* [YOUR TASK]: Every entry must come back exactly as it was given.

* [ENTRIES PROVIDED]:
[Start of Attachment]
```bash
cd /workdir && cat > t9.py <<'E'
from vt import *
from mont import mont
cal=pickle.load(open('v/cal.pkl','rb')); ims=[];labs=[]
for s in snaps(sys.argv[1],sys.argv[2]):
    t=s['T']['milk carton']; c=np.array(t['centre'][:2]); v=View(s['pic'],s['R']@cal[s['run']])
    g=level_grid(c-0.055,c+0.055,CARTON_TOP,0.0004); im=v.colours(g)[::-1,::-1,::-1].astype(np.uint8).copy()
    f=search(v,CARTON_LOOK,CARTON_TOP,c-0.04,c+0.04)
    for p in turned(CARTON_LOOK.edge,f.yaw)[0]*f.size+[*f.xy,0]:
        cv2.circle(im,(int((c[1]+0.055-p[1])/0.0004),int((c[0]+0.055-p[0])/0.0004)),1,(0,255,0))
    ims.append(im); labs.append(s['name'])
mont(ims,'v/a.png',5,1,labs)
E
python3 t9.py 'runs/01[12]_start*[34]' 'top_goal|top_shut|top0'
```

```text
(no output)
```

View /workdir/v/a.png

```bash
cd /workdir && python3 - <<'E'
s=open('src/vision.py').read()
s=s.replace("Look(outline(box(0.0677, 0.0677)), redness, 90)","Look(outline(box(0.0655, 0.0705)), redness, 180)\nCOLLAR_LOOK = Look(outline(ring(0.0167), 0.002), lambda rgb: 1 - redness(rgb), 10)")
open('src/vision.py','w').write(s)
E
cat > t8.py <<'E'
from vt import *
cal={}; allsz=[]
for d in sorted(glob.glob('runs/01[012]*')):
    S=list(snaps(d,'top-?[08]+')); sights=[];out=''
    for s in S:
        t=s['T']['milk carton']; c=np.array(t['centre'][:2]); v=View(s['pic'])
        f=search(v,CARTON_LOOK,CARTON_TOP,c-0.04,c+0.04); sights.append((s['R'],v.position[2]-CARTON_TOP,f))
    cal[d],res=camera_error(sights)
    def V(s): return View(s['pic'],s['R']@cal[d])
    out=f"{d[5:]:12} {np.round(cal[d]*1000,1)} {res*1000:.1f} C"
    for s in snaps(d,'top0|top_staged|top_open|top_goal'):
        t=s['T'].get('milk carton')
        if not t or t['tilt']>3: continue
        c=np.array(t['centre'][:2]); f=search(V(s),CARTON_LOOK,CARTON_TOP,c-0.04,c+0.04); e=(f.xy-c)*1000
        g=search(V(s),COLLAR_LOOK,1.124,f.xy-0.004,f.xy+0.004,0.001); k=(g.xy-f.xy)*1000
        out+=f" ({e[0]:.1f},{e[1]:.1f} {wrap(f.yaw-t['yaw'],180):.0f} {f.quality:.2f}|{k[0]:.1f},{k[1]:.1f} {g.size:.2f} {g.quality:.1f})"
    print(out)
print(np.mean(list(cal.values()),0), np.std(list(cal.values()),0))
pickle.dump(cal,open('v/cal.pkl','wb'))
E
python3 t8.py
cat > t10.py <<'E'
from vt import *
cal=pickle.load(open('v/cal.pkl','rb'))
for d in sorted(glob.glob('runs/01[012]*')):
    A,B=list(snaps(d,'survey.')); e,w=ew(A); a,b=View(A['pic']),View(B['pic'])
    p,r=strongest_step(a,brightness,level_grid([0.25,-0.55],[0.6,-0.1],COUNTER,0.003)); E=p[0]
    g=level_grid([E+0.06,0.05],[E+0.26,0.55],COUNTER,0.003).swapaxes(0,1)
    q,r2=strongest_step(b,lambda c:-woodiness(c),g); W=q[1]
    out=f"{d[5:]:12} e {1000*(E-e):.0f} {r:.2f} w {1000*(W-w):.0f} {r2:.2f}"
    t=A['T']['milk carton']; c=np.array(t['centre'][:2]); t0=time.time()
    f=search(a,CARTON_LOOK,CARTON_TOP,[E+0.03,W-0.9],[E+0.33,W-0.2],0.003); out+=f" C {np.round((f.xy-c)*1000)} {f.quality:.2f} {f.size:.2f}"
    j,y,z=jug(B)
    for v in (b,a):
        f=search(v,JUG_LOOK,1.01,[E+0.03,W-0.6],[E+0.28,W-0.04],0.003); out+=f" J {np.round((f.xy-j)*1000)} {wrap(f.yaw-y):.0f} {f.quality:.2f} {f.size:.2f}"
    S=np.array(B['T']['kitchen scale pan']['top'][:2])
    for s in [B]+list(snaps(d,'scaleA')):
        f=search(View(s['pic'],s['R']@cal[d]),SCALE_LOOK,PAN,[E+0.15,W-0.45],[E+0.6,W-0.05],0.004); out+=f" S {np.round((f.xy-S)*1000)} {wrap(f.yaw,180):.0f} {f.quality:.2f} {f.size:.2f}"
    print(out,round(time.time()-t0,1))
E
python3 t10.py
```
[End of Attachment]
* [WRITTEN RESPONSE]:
```bash
cd /workdir && cat > t9.py <<'E'
from vt import *
from mont import mont
cal=pickle.load(open('v/cal.pkl','rb')); ims=[];labs=[]
for s in snaps(sys.argv[1],sys.argv[2]):
    t=s['T']['milk carton']; c=np.array(t['centre'][:2]); v=View(s['pic'],s['R']@cal[s['run']])
    g=level_grid(c-0.055,c+0.055,CARTON_TOP,0.0004); im=v.colours(g)[::-1,::-1,::-1].astype(np.uint8).copy()
    f=search(v,CARTON_LOOK,CARTON_TOP,c-0.04,c+0.04)
    for p in turned(CARTON_LOOK.edge,f.yaw)[0]*f.size+[*f.xy,0]:
        cv2.circle(im,(int((c[1]+0.055-p[1])/0.0004),int((c[0]+0.055-p[0])/0.0004)),1,(0,255,0))
    ims.append(im); labs.append(s['name'])
mont(ims,'v/a.png',5,1,labs)
E
python3 t9.py 'runs/01[12]_start*[34]' 'top_goal|top_shut|top0'
```

```text
(no output)
```

View /workdir/v/a.png

```bash
cd /workdir && python3 - <<'E'
s=open('src/vision.py').read()
s=s.replace("Look(outline(box(0.0677, 0.0677)), redness, 90)","Look(outline(box(0.0655, 0.0705)), redness, 180)\nCOLLAR_LOOK = Look(outline(ring(0.0167), 0.002), lambda rgb: 1 - redness(rgb), 10)")
open('src/vision.py','w').write(s)
E
cat > t8.py <<'E'
from vt import *
cal={}; allsz=[]
for d in sorted(glob.glob('runs/01[012]*')):
    S=list(snaps(d,'top-?[08]+')); sights=[];out=''
    for s in S:
        t=s['T']['milk carton']; c=np.array(t['centre'][:2]); v=View(s['pic'])
        f=search(v,CARTON_LOOK,CARTON_TOP,c-0.04,c+0.04); sights.append((s['R'],v.position[2]-CARTON_TOP,f))
    cal[d],res=camera_error(sights)
    def V(s): return View(s['pic'],s['R']@cal[d])
    out=f"{d[5:]:12} {np.round(cal[d]*1000,1)} {res*1000:.1f} C"
    for s in snaps(d,'top0|top_staged|top_open|top_goal'):
        t=s['T'].get('milk carton')
        if not t or t['tilt']>3: continue
        c=np.array(t['centre'][:2]); f=search(V(s),CARTON_LOOK,CARTON_TOP,c-0.04,c+0.04); e=(f.xy-c)*1000
        g=search(V(s),COLLAR_LOOK,1.124,f.xy-0.004,f.xy+0.004,0.001); k=(g.xy-f.xy)*1000
        out+=f" ({e[0]:.1f},{e[1]:.1f} {wrap(f.yaw-t['yaw'],180):.0f} {f.quality:.2f}|{k[0]:.1f},{k[1]:.1f} {g.size:.2f} {g.quality:.1f})"
    print(out)
print(np.mean(list(cal.values()),0), np.std(list(cal.values()),0))
pickle.dump(cal,open('v/cal.pkl','wb'))
E
python3 t8.py
cat > t10.py <<'E'
from vt import *
cal=pickle.load(open('v/cal.pkl','rb'))
for d in sorted(glob.glob('runs/01[012]*')):
    A,B=list(snaps(d,'survey.')); e,w=ew(A); a,b=View(A['pic']),View(B['pic'])
    p,r=strongest_step(a,brightness,level_grid([0.25,-0.55],[0.6,-0.1],COUNTER,0.003)); E=p[0]
    g=level_grid([E+0.06,0.05],[E+0.26,0.55],COUNTER,0.003).swapaxes(0,1)
    q,r2=strongest_step(b,lambda c:-woodiness(c),g); W=q[1]
    out=f"{d[5:]:12} e {1000*(E-e):.0f} {r:.2f} w {1000*(W-w):.0f} {r2:.2f}"
    t=A['T']['milk carton']; c=np.array(t['centre'][:2]); t0=time.time()
    f=search(a,CARTON_LOOK,CARTON_TOP,[E+0.03,W-0.9],[E+0.33,W-0.2],0.003); out+=f" C {np.round((f.xy-c)*1000)} {f.quality:.2f} {f.size:.2f}"
    j,y,z=jug(B)
    for v in (b,a):
        f=search(v,JUG_LOOK,1.01,[E+0.03,W-0.6],[E+0.28,W-0.04],0.003); out+=f" J {np.round((f.xy-j)*1000)} {wrap(f.yaw-y):.0f} {f.quality:.2f} {f.size:.2f}"
    S=np.array(B['T']['kitchen scale pan']['top'][:2])
    for s in [B]+list(snaps(d,'scaleA')):
        f=search(View(s['pic'],s['R']@cal[d]),SCALE_LOOK,PAN,[E+0.15,W-0.45],[E+0.6,W-0.05],0.004); out+=f" S {np.round((f.xy-S)*1000)} {wrap(f.yaw,180):.0f} {f.quality:.2f} {f.size:.2f}"
    print(out,round(time.time()-t0,1))
E
python3 t10.py
```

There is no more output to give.